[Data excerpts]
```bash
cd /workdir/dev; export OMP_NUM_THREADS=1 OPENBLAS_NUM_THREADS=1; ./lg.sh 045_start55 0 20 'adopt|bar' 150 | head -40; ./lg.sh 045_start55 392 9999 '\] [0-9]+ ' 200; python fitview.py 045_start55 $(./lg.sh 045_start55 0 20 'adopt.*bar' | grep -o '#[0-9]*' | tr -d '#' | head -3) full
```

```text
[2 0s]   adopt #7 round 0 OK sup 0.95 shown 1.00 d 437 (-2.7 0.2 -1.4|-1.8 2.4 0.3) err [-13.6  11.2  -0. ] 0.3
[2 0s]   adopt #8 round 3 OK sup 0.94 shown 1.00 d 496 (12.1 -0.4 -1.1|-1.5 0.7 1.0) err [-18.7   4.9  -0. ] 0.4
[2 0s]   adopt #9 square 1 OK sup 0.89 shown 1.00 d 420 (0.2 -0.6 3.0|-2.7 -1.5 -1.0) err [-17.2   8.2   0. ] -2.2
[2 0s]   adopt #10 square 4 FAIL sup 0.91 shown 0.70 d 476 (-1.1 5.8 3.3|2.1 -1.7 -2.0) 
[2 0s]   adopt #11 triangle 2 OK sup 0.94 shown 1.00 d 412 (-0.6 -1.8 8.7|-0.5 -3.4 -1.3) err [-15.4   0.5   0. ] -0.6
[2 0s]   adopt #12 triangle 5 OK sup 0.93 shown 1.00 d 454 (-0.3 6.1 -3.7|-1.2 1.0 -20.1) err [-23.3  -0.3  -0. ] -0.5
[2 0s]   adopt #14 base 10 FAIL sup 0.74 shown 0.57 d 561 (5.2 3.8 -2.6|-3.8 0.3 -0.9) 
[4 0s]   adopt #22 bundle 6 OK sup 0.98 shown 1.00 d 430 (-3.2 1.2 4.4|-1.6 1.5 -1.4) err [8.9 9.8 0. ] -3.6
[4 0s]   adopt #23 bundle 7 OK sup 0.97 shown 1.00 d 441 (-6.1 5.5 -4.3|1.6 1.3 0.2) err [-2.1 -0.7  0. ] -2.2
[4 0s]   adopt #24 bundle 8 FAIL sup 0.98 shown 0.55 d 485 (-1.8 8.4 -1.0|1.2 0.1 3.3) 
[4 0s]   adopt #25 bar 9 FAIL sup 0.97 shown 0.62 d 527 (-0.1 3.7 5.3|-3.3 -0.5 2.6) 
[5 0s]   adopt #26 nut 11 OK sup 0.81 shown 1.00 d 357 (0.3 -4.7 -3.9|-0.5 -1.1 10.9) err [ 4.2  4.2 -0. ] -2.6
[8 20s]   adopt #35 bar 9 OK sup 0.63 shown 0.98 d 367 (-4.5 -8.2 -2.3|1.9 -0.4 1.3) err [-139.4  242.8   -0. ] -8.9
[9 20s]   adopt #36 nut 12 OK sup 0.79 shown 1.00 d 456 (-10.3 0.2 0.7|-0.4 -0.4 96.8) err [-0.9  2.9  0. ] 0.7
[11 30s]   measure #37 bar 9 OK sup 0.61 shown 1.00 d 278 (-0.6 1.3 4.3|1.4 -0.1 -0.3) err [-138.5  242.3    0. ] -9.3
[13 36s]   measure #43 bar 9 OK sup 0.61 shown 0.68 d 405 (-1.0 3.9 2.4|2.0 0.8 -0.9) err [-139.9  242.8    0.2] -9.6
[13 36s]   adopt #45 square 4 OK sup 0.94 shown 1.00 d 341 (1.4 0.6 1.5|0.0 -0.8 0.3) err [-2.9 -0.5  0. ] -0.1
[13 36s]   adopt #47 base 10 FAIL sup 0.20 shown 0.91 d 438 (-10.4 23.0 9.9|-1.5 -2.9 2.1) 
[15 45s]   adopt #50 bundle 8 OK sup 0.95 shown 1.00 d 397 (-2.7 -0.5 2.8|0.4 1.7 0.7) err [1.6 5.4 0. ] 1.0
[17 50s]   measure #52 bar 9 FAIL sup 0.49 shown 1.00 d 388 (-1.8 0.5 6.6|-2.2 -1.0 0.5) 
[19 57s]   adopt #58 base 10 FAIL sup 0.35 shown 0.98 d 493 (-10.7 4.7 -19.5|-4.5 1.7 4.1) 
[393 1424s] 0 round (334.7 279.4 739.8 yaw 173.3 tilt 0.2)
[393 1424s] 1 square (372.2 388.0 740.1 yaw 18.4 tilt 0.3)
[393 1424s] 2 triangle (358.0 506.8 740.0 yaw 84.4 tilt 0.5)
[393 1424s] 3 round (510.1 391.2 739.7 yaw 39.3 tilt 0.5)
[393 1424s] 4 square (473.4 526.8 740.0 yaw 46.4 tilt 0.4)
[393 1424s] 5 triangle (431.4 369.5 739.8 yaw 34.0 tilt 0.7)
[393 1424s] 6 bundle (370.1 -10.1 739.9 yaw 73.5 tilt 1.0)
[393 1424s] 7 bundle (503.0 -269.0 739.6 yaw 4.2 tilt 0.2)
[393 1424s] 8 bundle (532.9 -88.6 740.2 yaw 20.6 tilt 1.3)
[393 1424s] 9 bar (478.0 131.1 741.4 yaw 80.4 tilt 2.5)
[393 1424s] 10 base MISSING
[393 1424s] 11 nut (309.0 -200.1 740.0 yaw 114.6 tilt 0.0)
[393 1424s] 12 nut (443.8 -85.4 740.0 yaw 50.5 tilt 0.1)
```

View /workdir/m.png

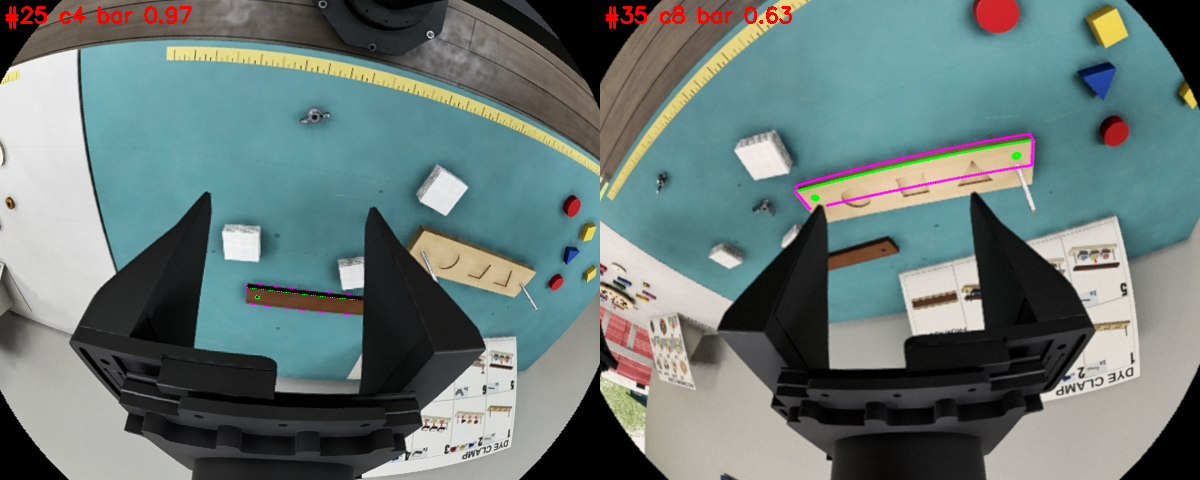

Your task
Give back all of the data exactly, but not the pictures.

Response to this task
```bash
cd /workdir/dev; export OMP_NUM_THREADS=1 OPENBLAS_NUM_THREADS=1; ./lg.sh 045_start55 0 20 'adopt|bar' 150 | head -40; ./lg.sh 045_start55 392 9999 '\] [0-9]+ ' 200; python fitview.py 045_start55 $(./lg.sh 045_start55 0 20 'adopt.*bar' | grep -o '#[0-9]*' | tr -d '#' | head -3) full
```

```text
[2 0s]   adopt #7 round 0 OK sup 0.95 shown 1.00 d 437 (-2.7 0.2 -1.4|-1.8 2.4 0.3) err [-13.6  11.2  -0. ] 0.3
[2 0s]   adopt #8 round 3 OK sup 0.94 shown 1.00 d 496 (12.1 -0.4 -1.1|-1.5 0.7 1.0) err [-18.7   4.9  -0. ] 0.4
[2 0s]   adopt #9 square 1 OK sup 0.89 shown 1.00 d 420 (0.2 -0.6 3.0|-2.7 -1.5 -1.0) err [-17.2   8.2   0. ] -2.2
[2 0s]   adopt #10 square 4 FAIL sup 0.91 shown 0.70 d 476 (-1.1 5.8 3.3|2.1 -1.7 -2.0) 
[2 0s]   adopt #11 triangle 2 OK sup 0.94 shown 1.00 d 412 (-0.6 -1.8 8.7|-0.5 -3.4 -1.3) err [-15.4   0.5   0. ] -0.6
[2 0s]   adopt #12 triangle 5 OK sup 0.93 shown 1.00 d 454 (-0.3 6.1 -3.7|-1.2 1.0 -20.1) err [-23.3  -0.3  -0. ] -0.5
[2 0s]   adopt #14 base 10 FAIL sup 0.74 shown 0.57 d 561 (5.2 3.8 -2.6|-3.8 0.3 -0.9) 
[4 0s]   adopt #22 bundle 6 OK sup 0.98 shown 1.00 d 430 (-3.2 1.2 4.4|-1.6 1.5 -1.4) err [8.9 9.8 0. ] -3.6
[4 0s]   adopt #23 bundle 7 OK sup 0.97 shown 1.00 d 441 (-6.1 5.5 -4.3|1.6 1.3 0.2) err [-2.1 -0.7  0. ] -2.2
[4 0s]   adopt #24 bundle 8 FAIL sup 0.98 shown 0.55 d 485 (-1.8 8.4 -1.0|1.2 0.1 3.3) 
[4 0s]   adopt #25 bar 9 FAIL sup 0.97 shown 0.62 d 527 (-0.1 3.7 5.3|-3.3 -0.5 2.6) 
[5 0s]   adopt #26 nut 11 OK sup 0.81 shown 1.00 d 357 (0.3 -4.7 -3.9|-0.5 -1.1 10.9) err [ 4.2  4.2 -0. ] -2.6
[8 20s]   adopt #35 bar 9 OK sup 0.63 shown 0.98 d 367 (-4.5 -8.2 -2.3|1.9 -0.4 1.3) err [-139.4  242.8   -0. ] -8.9
[9 20s]   adopt #36 nut 12 OK sup 0.79 shown 1.00 d 456 (-10.3 0.2 0.7|-0.4 -0.4 96.8) err [-0.9  2.9  0. ] 0.7
[11 30s]   measure #37 bar 9 OK sup 0.61 shown 1.00 d 278 (-0.6 1.3 4.3|1.4 -0.1 -0.3) err [-138.5  242.3    0. ] -9.3
[13 36s]   measure #43 bar 9 OK sup 0.61 shown 0.68 d 405 (-1.0 3.9 2.4|2.0 0.8 -0.9) err [-139.9  242.8    0.2] -9.6
[13 36s]   adopt #45 square 4 OK sup 0.94 shown 1.00 d 341 (1.4 0.6 1.5|0.0 -0.8 0.3) err [-2.9 -0.5  0. ] -0.1
[13 36s]   adopt #47 base 10 FAIL sup 0.20 shown 0.91 d 438 (-10.4 23.0 9.9|-1.5 -2.9 2.1) 
[15 45s]   adopt #50 bundle 8 OK sup 0.95 shown 1.00 d 397 (-2.7 -0.5 2.8|0.4 1.7 0.7) err [1.6 5.4 0. ] 1.0
[17 50s]   measure #52 bar 9 FAIL sup 0.49 shown 1.00 d 388 (-1.8 0.5 6.6|-2.2 -1.0 0.5) 
[19 57s]   adopt #58 base 10 FAIL sup 0.35 shown 0.98 d 493 (-10.7 4.7 -19.5|-4.5 1.7 4.1) 
[393 1424s] 0 round (334.7 279.4 739.8 yaw 173.3 tilt 0.2)
[393 1424s] 1 square (372.2 388.0 740.1 yaw 18.4 tilt 0.3)
[393 1424s] 2 triangle (358.0 506.8 740.0 yaw 84.4 tilt 0.5)
[393 1424s] 3 round (510.1 391.2 739.7 yaw 39.3 tilt 0.5)
[393 1424s] 4 square (473.4 526.8 740.0 yaw 46.4 tilt 0.4)
[393 1424s] 5 triangle (431.4 369.5 739.8 yaw 34.0 tilt 0.7)
[393 1424s] 6 bundle (370.1 -10.1 739.9 yaw 73.5 tilt 1.0)
[393 1424s] 7 bundle (503.0 -269.0 739.6 yaw 4.2 tilt 0.2)
[393 1424s] 8 bundle (532.9 -88.6 740.2 yaw 20.6 tilt 1.3)
[393 1424s] 9 bar (478.0 131.1 741.4 yaw 80.4 tilt 2.5)
[393 1424s] 10 base MISSING
[393 1424s] 11 nut (309.0 -200.1 740.0 yaw 114.6 tilt 0.0)
[393 1424s] 12 nut (443.8 -85.4 740.0 yaw 50.5 tilt 0.1)
```

View /workdir/m.png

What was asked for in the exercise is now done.